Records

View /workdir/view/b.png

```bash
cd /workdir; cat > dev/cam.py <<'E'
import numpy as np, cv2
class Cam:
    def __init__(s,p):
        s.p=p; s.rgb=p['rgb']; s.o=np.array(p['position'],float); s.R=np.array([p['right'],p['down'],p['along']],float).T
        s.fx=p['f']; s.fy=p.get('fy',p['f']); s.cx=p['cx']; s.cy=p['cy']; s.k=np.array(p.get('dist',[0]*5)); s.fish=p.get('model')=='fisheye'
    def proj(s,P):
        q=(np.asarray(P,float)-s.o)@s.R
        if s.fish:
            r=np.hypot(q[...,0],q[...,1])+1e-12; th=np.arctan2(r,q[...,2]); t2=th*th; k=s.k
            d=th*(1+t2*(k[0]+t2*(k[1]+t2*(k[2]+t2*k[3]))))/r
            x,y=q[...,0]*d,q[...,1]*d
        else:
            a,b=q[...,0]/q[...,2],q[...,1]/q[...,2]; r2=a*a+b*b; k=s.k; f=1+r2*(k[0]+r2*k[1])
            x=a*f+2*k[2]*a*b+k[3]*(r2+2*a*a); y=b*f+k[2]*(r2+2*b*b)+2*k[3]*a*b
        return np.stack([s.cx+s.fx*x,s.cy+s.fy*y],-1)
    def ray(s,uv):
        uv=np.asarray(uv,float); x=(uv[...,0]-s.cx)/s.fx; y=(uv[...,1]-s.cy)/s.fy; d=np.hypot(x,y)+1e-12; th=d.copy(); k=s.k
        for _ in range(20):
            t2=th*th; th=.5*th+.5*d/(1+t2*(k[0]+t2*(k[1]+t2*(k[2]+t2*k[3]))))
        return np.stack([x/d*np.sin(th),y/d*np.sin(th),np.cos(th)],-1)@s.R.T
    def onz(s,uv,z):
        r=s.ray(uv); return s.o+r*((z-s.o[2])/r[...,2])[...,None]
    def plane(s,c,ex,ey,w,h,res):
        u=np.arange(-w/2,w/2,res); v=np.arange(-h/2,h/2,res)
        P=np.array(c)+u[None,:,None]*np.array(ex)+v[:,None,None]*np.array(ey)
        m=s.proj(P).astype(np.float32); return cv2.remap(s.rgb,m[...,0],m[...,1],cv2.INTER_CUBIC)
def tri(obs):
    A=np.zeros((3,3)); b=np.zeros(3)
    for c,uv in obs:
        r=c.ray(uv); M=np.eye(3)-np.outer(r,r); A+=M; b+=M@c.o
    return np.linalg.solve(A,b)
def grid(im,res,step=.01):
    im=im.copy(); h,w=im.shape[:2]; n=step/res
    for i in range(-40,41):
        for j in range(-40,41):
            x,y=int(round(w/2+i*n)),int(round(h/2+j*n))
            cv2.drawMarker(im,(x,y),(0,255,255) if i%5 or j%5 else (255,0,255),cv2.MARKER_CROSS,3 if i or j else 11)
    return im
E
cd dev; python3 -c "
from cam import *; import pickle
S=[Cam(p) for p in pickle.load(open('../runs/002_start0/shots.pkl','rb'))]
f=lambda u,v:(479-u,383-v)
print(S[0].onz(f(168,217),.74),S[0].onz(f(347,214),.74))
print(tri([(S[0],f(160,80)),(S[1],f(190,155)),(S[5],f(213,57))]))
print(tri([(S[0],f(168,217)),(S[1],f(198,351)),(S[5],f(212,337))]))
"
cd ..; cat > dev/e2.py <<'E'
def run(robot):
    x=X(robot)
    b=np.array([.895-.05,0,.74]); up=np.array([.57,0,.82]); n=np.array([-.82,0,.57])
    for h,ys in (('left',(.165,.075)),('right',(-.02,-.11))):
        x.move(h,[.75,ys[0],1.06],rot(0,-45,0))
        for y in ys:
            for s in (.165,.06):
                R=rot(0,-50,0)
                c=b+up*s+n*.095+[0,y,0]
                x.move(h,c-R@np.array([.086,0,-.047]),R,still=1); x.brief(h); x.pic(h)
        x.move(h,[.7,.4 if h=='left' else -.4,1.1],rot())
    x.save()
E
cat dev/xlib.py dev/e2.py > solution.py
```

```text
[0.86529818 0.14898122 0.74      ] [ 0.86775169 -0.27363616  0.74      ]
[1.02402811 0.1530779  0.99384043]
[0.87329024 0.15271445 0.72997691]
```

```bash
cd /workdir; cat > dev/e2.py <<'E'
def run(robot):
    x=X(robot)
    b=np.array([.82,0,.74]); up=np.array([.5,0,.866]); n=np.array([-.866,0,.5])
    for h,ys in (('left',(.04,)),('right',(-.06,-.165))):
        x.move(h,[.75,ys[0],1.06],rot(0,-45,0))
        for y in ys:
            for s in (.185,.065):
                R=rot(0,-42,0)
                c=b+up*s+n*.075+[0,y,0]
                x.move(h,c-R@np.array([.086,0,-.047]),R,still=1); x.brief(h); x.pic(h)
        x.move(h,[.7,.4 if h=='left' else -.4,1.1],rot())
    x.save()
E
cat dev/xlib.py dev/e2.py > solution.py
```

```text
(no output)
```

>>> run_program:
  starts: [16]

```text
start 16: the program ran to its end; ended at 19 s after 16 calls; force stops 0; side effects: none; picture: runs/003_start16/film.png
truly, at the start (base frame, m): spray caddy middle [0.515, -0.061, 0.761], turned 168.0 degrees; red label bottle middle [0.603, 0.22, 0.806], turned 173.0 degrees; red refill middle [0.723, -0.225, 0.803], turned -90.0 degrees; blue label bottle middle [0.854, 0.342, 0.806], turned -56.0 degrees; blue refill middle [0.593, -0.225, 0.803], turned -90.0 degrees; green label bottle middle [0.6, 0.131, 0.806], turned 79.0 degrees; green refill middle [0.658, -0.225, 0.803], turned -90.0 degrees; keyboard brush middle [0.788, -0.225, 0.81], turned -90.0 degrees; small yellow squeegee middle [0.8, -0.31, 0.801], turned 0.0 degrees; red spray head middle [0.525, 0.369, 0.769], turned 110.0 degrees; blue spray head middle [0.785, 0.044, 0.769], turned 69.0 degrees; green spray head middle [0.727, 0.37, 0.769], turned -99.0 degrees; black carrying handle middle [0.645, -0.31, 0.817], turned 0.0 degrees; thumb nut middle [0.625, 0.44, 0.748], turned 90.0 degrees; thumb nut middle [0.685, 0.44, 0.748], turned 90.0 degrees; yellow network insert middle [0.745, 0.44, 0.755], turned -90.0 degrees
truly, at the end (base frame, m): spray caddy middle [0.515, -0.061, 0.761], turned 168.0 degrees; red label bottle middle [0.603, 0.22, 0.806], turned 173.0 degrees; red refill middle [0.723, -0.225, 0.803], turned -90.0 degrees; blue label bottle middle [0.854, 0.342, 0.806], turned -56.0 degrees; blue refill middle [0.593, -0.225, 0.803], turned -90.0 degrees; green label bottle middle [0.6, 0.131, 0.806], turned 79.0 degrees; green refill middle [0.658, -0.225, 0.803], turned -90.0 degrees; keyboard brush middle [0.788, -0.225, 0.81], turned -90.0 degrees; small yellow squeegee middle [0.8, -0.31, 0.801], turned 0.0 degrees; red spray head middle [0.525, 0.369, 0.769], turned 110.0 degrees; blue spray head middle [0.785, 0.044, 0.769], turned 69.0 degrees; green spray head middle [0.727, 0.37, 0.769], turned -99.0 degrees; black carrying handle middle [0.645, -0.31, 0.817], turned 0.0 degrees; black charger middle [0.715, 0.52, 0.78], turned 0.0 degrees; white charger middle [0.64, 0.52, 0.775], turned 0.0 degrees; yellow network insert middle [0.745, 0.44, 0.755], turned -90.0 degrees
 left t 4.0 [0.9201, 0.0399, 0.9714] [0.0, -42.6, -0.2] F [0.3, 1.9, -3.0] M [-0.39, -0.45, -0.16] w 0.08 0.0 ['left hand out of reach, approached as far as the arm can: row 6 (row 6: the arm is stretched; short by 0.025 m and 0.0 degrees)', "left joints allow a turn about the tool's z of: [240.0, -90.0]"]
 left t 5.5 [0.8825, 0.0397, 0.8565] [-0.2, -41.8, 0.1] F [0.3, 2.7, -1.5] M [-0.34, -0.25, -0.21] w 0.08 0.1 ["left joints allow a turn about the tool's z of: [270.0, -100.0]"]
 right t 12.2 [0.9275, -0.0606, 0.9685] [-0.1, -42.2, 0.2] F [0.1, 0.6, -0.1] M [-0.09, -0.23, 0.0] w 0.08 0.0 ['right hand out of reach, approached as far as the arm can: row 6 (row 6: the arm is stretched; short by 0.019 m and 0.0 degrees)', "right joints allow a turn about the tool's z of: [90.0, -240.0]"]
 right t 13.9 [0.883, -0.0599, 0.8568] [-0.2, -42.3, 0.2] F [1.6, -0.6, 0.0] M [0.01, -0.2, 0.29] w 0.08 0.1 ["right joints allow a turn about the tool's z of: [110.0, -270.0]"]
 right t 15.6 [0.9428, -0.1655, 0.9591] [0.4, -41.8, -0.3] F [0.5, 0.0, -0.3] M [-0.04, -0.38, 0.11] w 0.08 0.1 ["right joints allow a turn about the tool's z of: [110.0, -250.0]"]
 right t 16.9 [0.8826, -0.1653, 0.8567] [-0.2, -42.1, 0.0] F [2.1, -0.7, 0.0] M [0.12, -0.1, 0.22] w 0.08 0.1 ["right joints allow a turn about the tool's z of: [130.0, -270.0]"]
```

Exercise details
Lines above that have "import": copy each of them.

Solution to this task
import numpy as np, cv2
from cam import *; import pickle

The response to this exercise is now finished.